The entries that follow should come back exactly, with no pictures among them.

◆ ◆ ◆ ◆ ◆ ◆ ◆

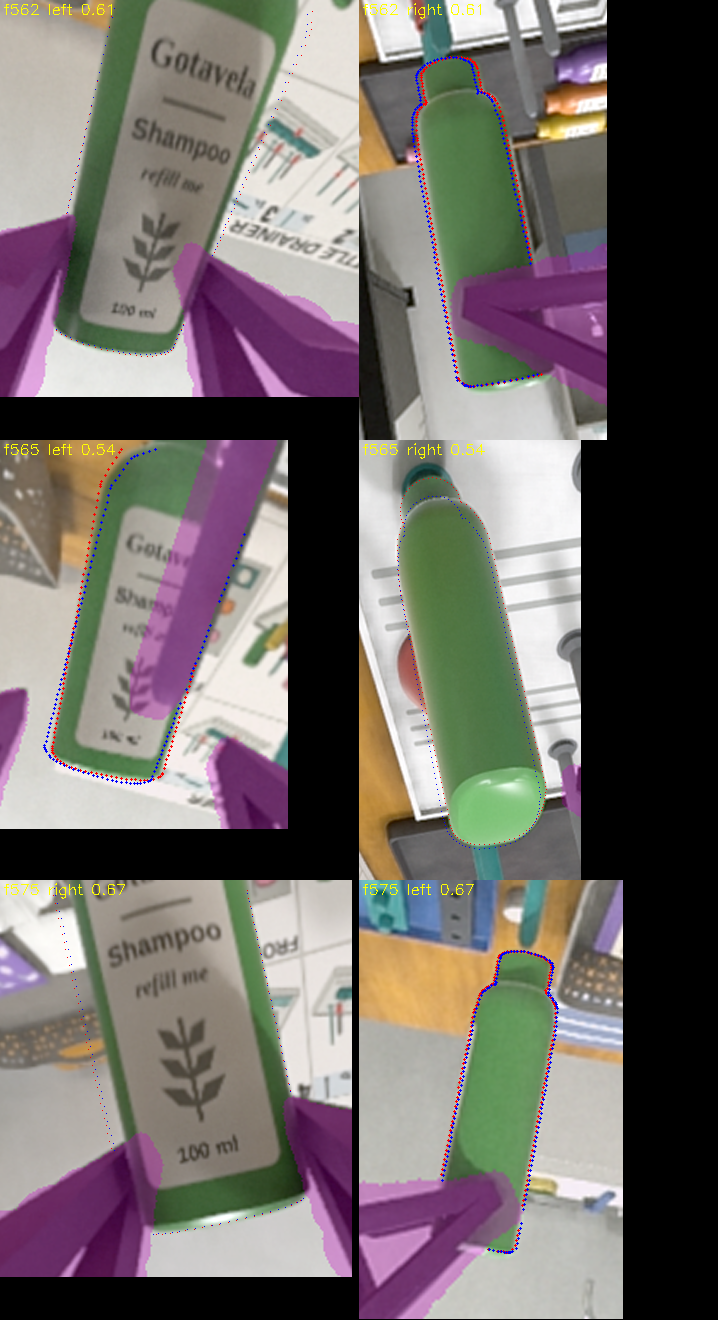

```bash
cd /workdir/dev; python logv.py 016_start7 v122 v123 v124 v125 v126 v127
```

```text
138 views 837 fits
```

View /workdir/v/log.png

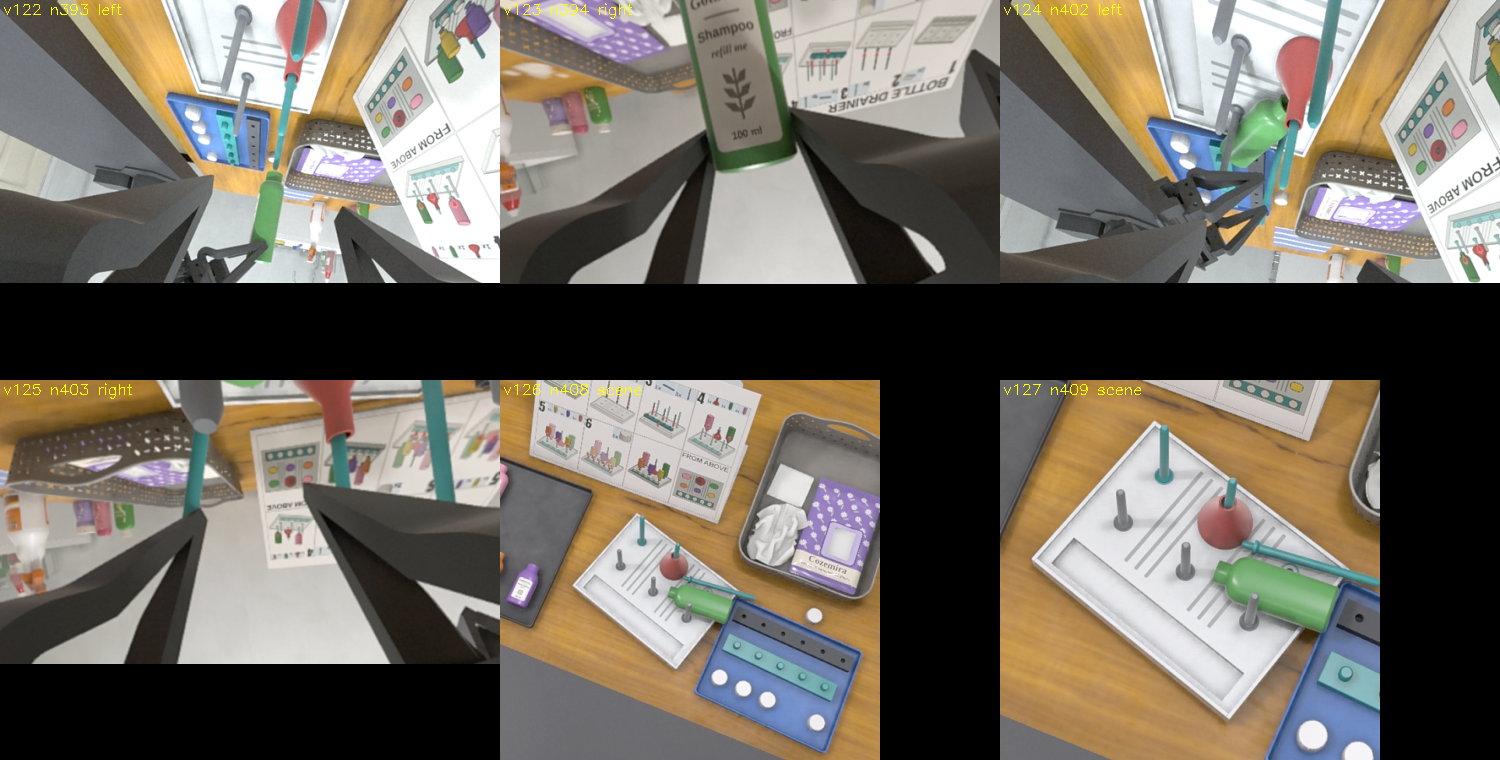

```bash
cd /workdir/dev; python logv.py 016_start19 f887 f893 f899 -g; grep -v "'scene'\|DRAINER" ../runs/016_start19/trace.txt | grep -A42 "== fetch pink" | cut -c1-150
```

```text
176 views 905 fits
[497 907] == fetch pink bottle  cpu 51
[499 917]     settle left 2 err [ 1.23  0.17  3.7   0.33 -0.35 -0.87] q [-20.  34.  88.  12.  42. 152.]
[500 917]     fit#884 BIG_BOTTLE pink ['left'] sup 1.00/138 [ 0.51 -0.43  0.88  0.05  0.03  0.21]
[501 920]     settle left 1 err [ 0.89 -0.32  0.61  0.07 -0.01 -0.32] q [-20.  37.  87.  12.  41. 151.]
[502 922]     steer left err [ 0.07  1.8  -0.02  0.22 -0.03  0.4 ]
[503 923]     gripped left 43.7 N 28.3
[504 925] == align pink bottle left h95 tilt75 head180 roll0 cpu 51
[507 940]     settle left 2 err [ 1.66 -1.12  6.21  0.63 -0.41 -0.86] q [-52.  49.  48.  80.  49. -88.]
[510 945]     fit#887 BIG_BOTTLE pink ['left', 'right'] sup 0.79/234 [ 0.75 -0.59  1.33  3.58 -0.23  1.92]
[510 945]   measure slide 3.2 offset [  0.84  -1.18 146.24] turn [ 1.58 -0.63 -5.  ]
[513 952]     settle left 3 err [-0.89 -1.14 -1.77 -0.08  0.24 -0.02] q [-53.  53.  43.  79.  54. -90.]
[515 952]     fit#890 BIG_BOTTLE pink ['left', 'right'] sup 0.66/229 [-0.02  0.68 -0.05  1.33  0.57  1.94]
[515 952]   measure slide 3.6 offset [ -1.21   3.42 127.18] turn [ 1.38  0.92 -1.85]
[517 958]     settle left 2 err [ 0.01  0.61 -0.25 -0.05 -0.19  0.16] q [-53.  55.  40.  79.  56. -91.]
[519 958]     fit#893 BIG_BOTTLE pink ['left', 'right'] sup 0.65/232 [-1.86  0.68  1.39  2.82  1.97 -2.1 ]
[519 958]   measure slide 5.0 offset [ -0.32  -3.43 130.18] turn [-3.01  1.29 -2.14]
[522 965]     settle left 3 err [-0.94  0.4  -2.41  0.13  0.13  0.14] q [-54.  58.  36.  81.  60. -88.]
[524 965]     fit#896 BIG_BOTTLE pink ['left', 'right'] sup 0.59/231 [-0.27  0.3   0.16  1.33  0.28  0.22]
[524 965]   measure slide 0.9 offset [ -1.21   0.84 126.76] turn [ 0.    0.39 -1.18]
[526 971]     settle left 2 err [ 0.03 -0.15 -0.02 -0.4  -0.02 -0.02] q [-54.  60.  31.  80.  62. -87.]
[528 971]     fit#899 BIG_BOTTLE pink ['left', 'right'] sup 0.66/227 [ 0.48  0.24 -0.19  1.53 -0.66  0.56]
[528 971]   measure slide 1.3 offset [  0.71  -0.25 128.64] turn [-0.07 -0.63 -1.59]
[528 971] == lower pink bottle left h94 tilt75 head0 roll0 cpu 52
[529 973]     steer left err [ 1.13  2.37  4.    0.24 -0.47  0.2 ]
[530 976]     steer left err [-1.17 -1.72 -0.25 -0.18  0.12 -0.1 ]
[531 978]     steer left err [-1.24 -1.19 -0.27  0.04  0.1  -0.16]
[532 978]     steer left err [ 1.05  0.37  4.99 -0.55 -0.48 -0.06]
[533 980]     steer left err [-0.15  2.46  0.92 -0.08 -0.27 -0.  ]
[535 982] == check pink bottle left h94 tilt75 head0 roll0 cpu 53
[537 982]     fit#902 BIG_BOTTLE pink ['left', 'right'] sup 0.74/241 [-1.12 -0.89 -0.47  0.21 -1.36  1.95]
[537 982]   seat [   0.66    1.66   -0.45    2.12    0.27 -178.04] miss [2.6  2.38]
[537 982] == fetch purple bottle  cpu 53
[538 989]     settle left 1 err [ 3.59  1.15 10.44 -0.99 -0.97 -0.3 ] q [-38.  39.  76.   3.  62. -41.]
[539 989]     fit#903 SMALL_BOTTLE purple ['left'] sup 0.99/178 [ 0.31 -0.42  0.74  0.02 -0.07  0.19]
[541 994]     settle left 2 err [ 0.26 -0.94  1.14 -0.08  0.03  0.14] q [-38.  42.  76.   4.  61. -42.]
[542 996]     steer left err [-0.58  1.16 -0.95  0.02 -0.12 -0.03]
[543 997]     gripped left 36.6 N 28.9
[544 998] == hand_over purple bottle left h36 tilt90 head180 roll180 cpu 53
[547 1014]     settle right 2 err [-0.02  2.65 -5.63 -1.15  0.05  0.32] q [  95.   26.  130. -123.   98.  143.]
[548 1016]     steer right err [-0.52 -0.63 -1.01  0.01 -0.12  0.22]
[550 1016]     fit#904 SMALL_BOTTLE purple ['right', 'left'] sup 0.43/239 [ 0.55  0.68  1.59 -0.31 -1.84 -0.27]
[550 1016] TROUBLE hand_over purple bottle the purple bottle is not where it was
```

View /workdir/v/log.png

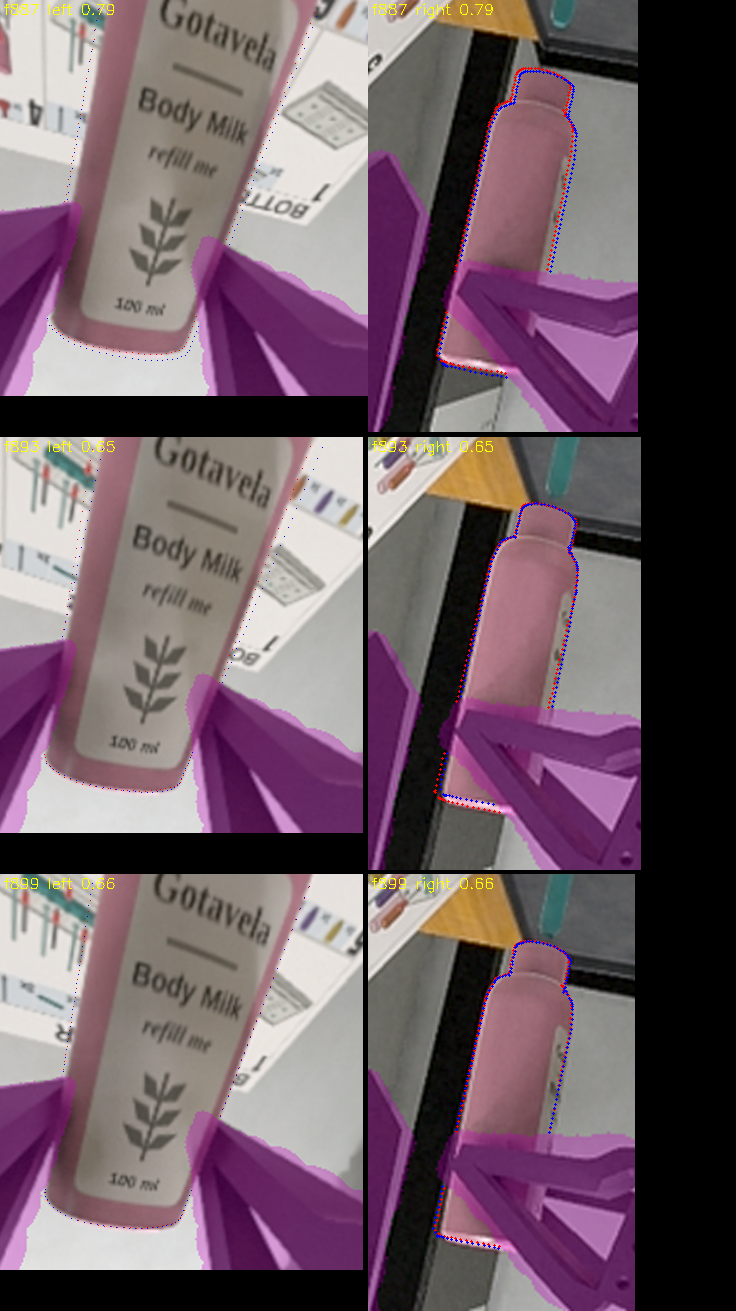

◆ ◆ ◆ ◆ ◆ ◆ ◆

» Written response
```bash
cd /workdir/dev; python logv.py 016_start7 v122 v123 v124 v125 v126 v127
```

```text
138 views 837 fits
```

View /workdir/v/log.png


```bash
cd /workdir/dev; python logv.py 016_start19 f887 f893 f899 -g; grep -v "'scene'\|DRAINER" ../runs/016_start19/trace.txt | grep -A42 "== fetch pink" | cut -c1-150
```

```text
176 views 905 fits
[497 907] == fetch pink bottle  cpu 51
[499 917]     settle left 2 err [ 1.23  0.17  3.7   0.33 -0.35 -0.87] q [-20.  34.  88.  12.  42. 152.]
[500 917]     fit#884 BIG_BOTTLE pink ['left'] sup 1.00/138 [ 0.51 -0.43  0.88  0.05  0.03  0.21]
[501 920]     settle left 1 err [ 0.89 -0.32  0.61  0.07 -0.01 -0.32] q [-20.  37.  87.  12.  41. 151.]
[502 922]     steer left err [ 0.07  1.8  -0.02  0.22 -0.03  0.4 ]
[503 923]     gripped left 43.7 N 28.3
[504 925] == align pink bottle left h95 tilt75 head180 roll0 cpu 51
[507 940]     settle left 2 err [ 1.66 -1.12  6.21  0.63 -0.41 -0.86] q [-52.  49.  48.  80.  49. -88.]
[510 945]     fit#887 BIG_BOTTLE pink ['left', 'right'] sup 0.79/234 [ 0.75 -0.59  1.33  3.58 -0.23  1.92]
[510 945]   measure slide 3.2 offset [  0.84  -1.18 146.24] turn [ 1.58 -0.63 -5.  ]
[513 952]     settle left 3 err [-0.89 -1.14 -1.77 -0.08  0.24 -0.02] q [-53.  53.  43.  79.  54. -90.]
[515 952]     fit#890 BIG_BOTTLE pink ['left', 'right'] sup 0.66/229 [-0.02  0.68 -0.05  1.33  0.57  1.94]
[515 952]   measure slide 3.6 offset [ -1.21   3.42 127.18] turn [ 1.38  0.92 -1.85]
[517 958]     settle left 2 err [ 0.01  0.61 -0.25 -0.05 -0.19  0.16] q [-53.  55.  40.  79.  56. -91.]
[519 958]     fit#893 BIG_BOTTLE pink ['left', 'right'] sup 0.65/232 [-1.86  0.68  1.39  2.82  1.97 -2.1 ]
[519 958]   measure slide 5.0 offset [ -0.32  -3.43 130.18] turn [-3.01  1.29 -2.14]
[522 965]     settle left 3 err [-0.94  0.4  -2.41  0.13  0.13  0.14] q [-54.  58.  36.  81.  60. -88.]
[524 965]     fit#896 BIG_BOTTLE pink ['left', 'right'] sup 0.59/231 [-0.27  0.3   0.16  1.33  0.28  0.22]
[524 965]   measure slide 0.9 offset [ -1.21   0.84 126.76] turn [ 0.    0.39 -1.18]
[526 971]     settle left 2 err [ 0.03 -0.15 -0.02 -0.4  -0.02 -0.02] q [-54.  60.  31.  80.  62. -87.]
[528 971]     fit#899 BIG_BOTTLE pink ['left', 'right'] sup 0.66/227 [ 0.48  0.24 -0.19  1.53 -0.66  0.56]
[528 971]   measure slide 1.3 offset [  0.71  -0.25 128.64] turn [-0.07 -0.63 -1.59]
[528 971] == lower pink bottle left h94 tilt75 head0 roll0 cpu 52
[529 973]     steer left err [ 1.13  2.37  4.    0.24 -0.47  0.2 ]
[530 976]     steer left err [-1.17 -1.72 -0.25 -0.18  0.12 -0.1 ]
[531 978]     steer left err [-1.24 -1.19 -0.27  0.04  0.1  -0.16]
[532 978]     steer left err [ 1.05  0.37  4.99 -0.55 -0.48 -0.06]
[533 980]     steer left err [-0.15  2.46  0.92 -0.08 -0.27 -0.  ]
[535 982] == check pink bottle left h94 tilt75 head0 roll0 cpu 53
[537 982]     fit#902 BIG_BOTTLE pink ['left', 'right'] sup 0.74/241 [-1.12 -0.89 -0.47  0.21 -1.36  1.95]
[537 982]   seat [   0.66    1.66   -0.45    2.12    0.27 -178.04] miss [2.6  2.38]
[537 982] == fetch purple bottle  cpu 53
[538 989]     settle left 1 err [ 3.59  1.15 10.44 -0.99 -0.97 -0.3 ] q [-38.  39.  76.   3.  62. -41.]
[539 989]     fit#903 SMALL_BOTTLE purple ['left'] sup 0.99/178 [ 0.31 -0.42  0.74  0.02 -0.07  0.19]
[541 994]     settle left 2 err [ 0.26 -0.94  1.14 -0.08  0.03  0.14] q [-38.  42.  76.   4.  61. -42.]
[542 996]     steer left err [-0.58  1.16 -0.95  0.02 -0.12 -0.03]
[543 997]     gripped left 36.6 N 28.9
[544 998] == hand_over purple bottle left h36 tilt90 head180 roll180 cpu 53
[547 1014]     settle right 2 err [-0.02  2.65 -5.63 -1.15  0.05  0.32] q [  95.   26.  130. -123.   98.  143.]
[548 1016]     steer right err [-0.52 -0.63 -1.01  0.01 -0.12  0.22]
[550 1016]     fit#904 SMALL_BOTTLE purple ['right', 'left'] sup 0.43/239 [ 0.55  0.68  1.59 -0.31 -1.84 -0.27]
[550 1016] TROUBLE hand_over purple bottle the purple bottle is not where it was
```

View /workdir/v/log.png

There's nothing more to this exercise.